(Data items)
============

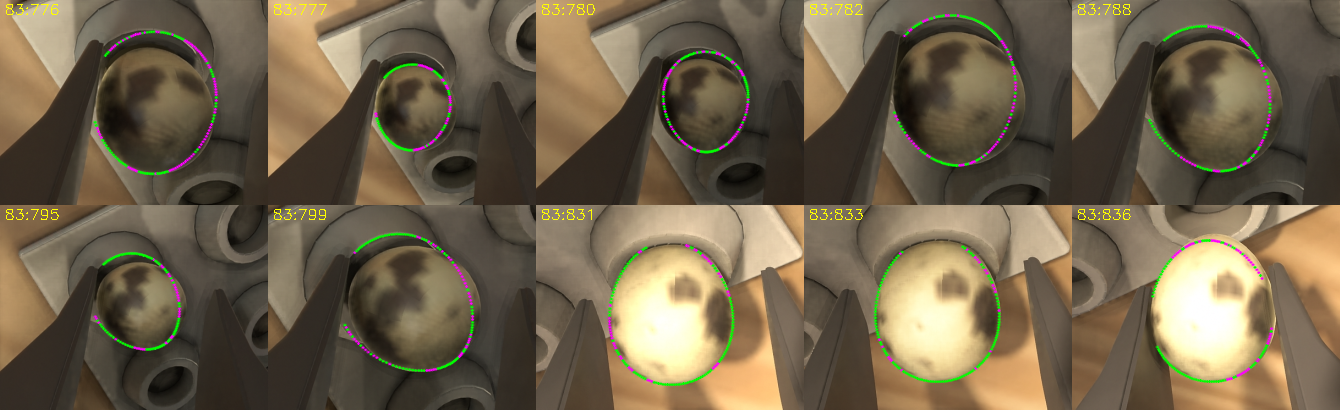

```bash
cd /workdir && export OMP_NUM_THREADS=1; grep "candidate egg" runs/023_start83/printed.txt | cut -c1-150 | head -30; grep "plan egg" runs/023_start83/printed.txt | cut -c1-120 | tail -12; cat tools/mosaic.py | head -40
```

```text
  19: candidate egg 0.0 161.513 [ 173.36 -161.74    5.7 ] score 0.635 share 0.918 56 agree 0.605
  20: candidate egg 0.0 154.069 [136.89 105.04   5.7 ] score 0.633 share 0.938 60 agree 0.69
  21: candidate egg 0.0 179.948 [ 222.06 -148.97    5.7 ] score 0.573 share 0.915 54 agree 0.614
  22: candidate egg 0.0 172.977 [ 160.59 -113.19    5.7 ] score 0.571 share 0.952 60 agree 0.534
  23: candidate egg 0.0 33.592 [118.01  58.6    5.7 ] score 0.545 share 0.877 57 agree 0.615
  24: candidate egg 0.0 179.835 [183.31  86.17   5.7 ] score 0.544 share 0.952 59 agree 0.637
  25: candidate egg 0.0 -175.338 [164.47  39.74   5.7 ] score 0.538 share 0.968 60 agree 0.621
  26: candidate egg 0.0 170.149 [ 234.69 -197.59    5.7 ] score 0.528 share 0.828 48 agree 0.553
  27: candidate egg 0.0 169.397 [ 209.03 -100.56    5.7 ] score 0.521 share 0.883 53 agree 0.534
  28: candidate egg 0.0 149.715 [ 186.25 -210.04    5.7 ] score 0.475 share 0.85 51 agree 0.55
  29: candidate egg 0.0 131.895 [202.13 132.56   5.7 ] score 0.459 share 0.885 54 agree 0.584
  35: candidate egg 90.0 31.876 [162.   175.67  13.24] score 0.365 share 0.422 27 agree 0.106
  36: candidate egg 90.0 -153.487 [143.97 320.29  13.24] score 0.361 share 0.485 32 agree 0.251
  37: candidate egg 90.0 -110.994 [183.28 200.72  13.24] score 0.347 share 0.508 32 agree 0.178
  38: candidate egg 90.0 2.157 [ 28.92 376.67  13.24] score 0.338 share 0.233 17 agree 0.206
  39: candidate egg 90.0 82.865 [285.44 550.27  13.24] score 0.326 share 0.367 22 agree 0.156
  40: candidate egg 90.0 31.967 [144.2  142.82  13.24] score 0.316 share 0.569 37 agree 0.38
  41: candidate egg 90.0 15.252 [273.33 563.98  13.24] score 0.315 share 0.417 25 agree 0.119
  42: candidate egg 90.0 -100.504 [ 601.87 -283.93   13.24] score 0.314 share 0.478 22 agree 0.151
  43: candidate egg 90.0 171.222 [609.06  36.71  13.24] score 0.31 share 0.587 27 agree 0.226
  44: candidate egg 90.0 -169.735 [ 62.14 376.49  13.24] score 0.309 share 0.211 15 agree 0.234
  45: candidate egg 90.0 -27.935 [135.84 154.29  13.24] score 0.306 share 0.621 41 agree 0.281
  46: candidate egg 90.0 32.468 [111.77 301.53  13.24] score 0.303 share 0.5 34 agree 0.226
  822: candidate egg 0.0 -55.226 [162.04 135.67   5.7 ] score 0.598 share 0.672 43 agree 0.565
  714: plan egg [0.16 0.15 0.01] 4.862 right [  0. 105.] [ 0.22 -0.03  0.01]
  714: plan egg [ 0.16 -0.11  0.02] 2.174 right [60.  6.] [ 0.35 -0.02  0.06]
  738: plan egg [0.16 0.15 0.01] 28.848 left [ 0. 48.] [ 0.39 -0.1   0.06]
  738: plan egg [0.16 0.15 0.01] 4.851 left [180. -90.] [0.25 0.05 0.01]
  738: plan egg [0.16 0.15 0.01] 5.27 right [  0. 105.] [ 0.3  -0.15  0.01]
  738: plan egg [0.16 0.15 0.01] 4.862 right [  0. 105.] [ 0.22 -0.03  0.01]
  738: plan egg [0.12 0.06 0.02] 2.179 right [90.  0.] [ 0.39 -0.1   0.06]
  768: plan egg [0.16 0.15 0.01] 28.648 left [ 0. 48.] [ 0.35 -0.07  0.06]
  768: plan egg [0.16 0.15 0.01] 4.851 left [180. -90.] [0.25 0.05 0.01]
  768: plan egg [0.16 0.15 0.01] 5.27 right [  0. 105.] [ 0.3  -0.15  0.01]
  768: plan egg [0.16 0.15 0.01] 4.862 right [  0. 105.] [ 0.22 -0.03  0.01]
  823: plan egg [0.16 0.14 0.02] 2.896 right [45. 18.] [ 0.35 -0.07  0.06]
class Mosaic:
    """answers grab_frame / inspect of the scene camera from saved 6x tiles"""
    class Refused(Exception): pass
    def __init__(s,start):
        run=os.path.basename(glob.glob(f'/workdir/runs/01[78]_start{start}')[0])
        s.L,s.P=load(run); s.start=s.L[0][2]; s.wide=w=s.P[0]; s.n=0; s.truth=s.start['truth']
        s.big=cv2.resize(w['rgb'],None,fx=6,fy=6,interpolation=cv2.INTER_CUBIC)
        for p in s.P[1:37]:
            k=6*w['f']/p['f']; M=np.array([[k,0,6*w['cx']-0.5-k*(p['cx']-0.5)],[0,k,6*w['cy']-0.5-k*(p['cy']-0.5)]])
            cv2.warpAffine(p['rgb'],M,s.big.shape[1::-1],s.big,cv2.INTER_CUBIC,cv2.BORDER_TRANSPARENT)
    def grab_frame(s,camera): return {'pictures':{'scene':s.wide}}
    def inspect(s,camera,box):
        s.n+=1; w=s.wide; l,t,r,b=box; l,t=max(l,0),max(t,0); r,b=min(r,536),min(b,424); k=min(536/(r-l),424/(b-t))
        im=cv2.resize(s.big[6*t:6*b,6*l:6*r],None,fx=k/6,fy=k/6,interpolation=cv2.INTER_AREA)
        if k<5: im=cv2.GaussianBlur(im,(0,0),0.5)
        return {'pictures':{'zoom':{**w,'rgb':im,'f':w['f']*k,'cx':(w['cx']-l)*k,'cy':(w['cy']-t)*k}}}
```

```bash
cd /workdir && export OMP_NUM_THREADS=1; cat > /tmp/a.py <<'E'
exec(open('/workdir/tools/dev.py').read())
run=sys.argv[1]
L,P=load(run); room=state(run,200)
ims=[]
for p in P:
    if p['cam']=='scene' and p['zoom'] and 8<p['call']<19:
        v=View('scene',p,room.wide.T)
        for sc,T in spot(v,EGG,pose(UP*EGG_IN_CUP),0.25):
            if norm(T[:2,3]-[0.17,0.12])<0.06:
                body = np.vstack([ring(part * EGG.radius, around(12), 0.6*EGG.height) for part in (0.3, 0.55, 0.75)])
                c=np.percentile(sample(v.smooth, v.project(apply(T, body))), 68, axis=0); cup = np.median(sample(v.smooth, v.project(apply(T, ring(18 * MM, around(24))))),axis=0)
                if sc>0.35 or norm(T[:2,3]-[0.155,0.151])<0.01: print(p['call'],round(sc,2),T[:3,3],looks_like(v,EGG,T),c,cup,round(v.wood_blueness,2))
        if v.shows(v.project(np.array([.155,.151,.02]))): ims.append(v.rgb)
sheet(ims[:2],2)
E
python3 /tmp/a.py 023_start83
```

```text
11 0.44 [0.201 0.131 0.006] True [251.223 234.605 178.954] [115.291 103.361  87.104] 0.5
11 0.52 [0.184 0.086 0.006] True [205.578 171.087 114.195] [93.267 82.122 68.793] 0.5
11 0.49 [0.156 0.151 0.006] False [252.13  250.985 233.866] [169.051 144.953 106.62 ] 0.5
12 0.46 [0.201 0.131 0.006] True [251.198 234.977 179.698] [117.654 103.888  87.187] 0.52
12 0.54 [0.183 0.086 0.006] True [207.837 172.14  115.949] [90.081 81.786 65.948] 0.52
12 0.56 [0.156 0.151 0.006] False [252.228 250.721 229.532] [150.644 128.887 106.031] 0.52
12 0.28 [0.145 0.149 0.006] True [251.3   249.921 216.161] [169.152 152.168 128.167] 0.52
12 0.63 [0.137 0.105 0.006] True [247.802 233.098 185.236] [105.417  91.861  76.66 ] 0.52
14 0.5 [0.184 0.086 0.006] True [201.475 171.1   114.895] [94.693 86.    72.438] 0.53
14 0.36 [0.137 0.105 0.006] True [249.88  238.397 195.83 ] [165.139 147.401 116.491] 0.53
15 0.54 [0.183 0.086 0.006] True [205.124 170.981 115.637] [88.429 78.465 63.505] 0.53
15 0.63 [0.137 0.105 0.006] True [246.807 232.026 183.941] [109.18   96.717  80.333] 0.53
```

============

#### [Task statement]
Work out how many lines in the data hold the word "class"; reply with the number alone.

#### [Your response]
2